Fatima Deryan

Personal information
- Nationality: Lebanese
- Born: Kuwait City, Kuwait

Climbing career
- Major ascents: First Lebanese woman to summit Mount Everest

= Fatima Deryan =

Lebanese mountaineer

Tima Deryan (born Fatima Deryan; فاطمة دريان) is a Kuwaiti-born Lebanese mountaineer, who currently lives in Dubai, United Arab Emirates. She is the first Lebanese woman to summit Mount Everest, which she achieved in 2019.

== Biography ==
Deryan was born in Kuwait. Her family moved to Lebanon when she was two, then relocated permanently to Dubai when she was nine.

== Career ==
She announced her plans in early 2019 to summit Mt Everest and began her expedition in March 2019, which was one of her goals of climbing the Seven Summits. Despite living in the UAE, she represented her birth country of Lebanon during the summit. She successfully climbed Mt Everest on 22 May 2019 making her the first Lebanese woman and second person from Lebanon, after Maxime Chaya, to achieve the feat. 2019 was one of the deadliest climbing seasons on Mt Everest, with at least 11 deaths.

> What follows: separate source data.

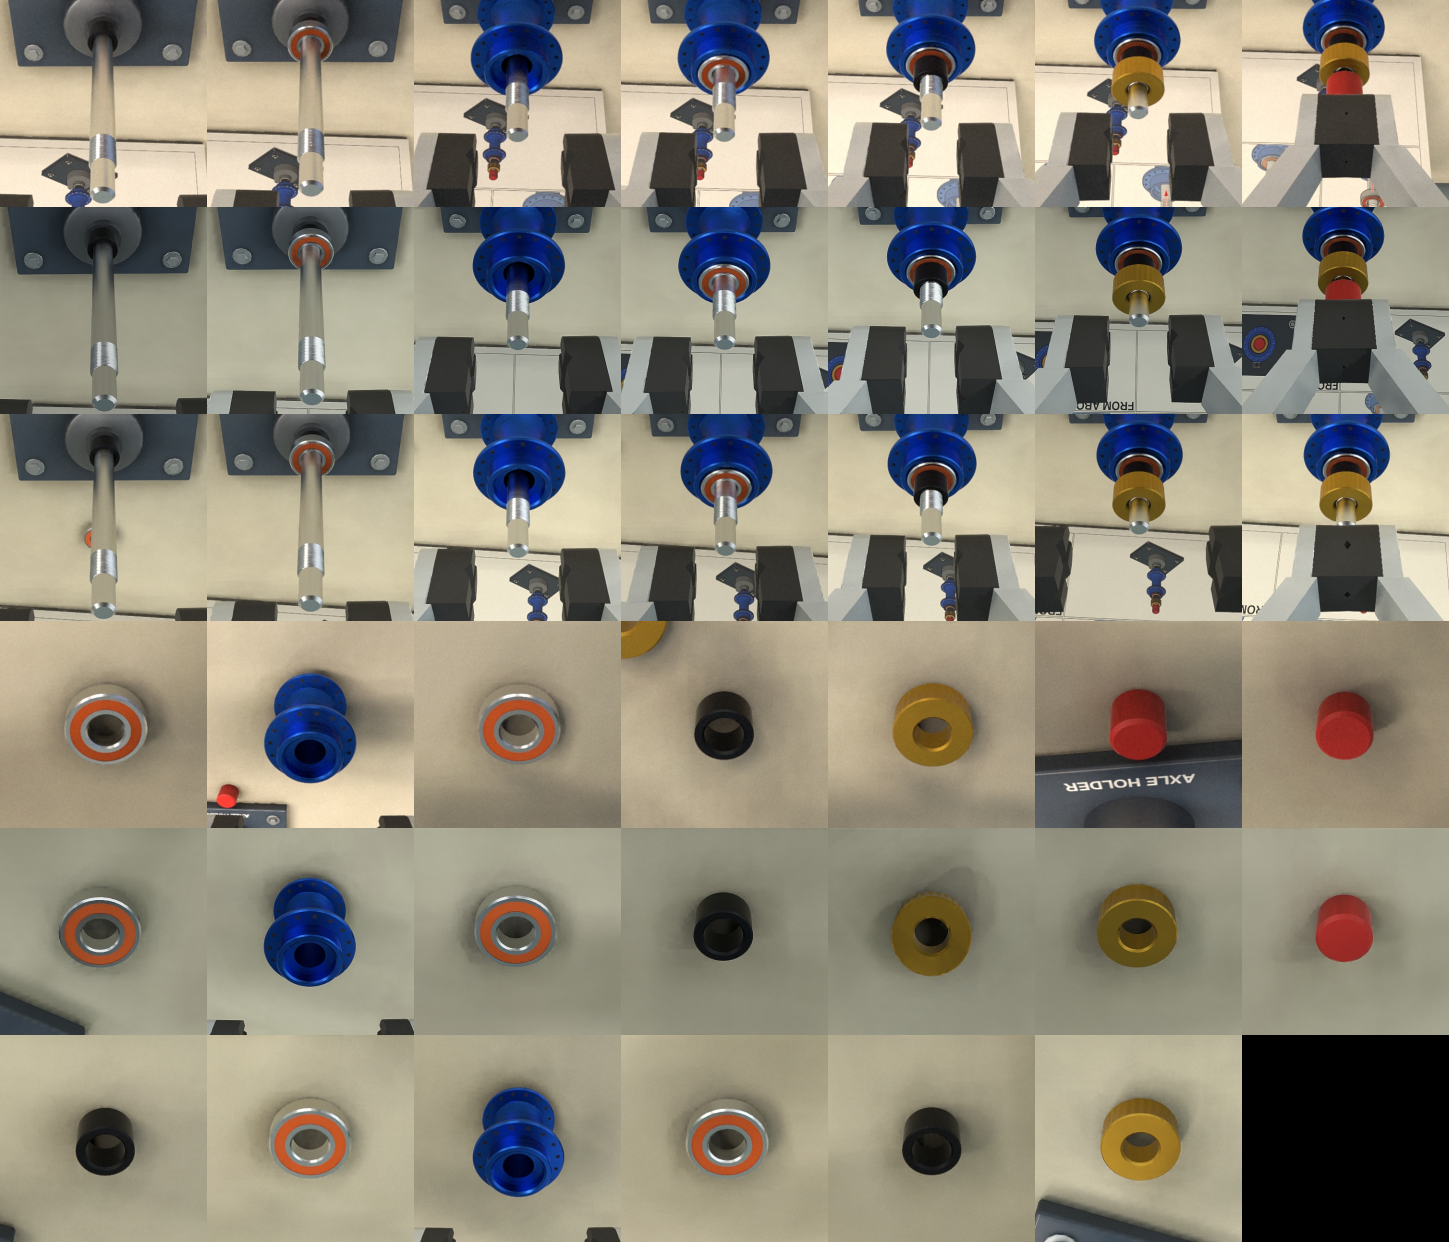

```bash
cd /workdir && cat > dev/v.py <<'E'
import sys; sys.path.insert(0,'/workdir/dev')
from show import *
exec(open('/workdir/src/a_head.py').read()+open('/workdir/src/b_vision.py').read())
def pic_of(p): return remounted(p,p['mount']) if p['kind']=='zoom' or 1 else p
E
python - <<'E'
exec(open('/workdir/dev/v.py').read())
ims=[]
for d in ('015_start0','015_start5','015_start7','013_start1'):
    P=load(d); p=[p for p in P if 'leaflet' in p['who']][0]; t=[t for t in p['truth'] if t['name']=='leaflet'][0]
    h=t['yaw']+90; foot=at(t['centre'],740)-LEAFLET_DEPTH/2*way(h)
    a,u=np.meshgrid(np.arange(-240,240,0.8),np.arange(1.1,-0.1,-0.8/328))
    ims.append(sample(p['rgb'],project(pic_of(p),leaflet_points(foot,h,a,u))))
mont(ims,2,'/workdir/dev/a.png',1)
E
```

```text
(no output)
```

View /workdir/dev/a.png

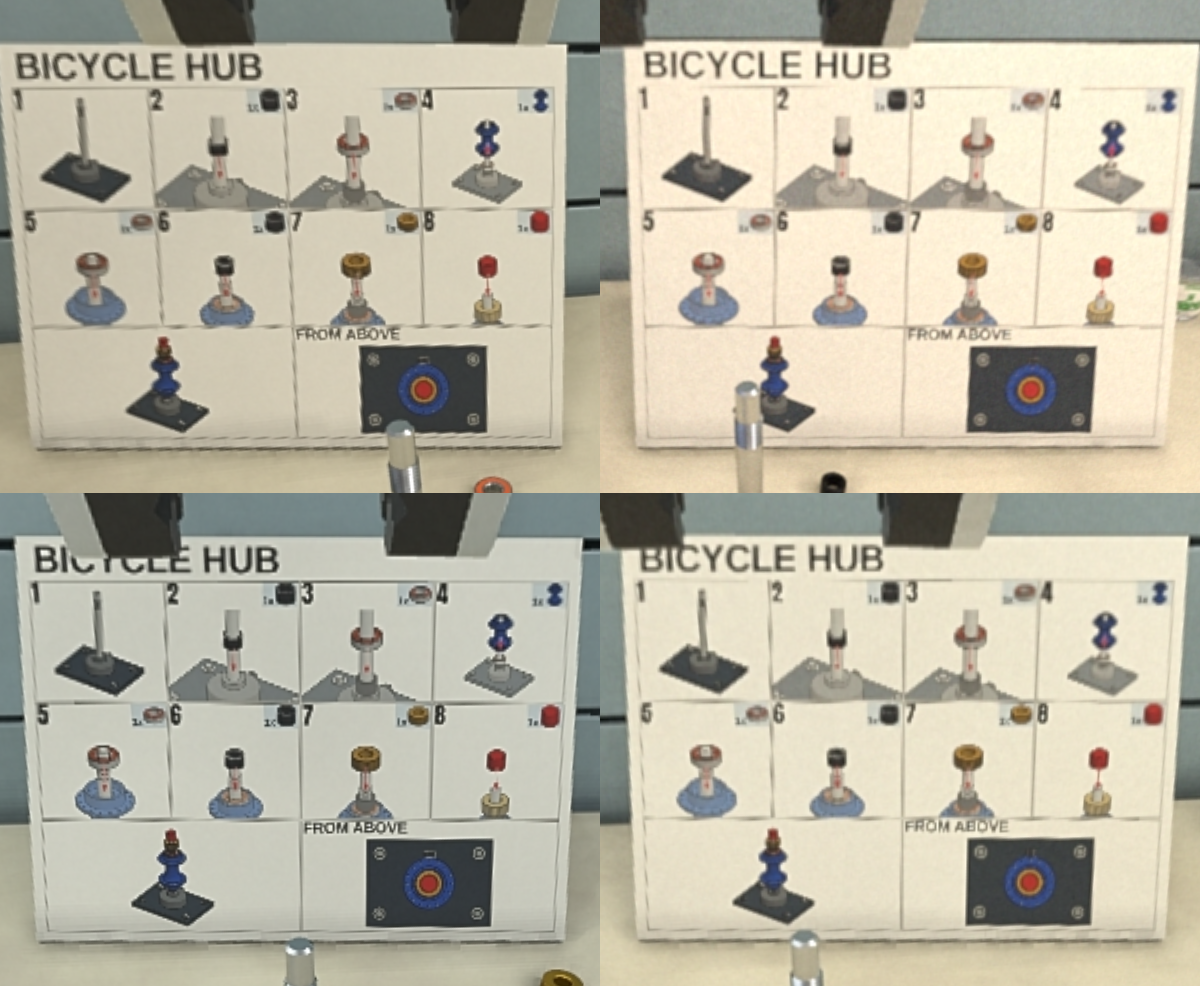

She was quoted in the New York Times: "It is a question of ethics... You figure out that if you help, you are going to die... it was terrible."

Mt Everest was Deryan's sixth mountain climbed out of seven mountains in different continents as a part of the Seven Summits, which included Denali in North America, Kilimanjaro in Africa, Elbrus in Europe, Puncak Jaya in Oceania and Aconcagua in South America. On 16 December 2022, she completed ski ng to the South Pole.

In October 2019, she also supported and joined the Lebanese demonstrations calling for major economic and political reform in Lebanon. In the same month, she also campaigned under the slogan "Wadi hike" regarding creating awareness about the breast cancer in Dubai.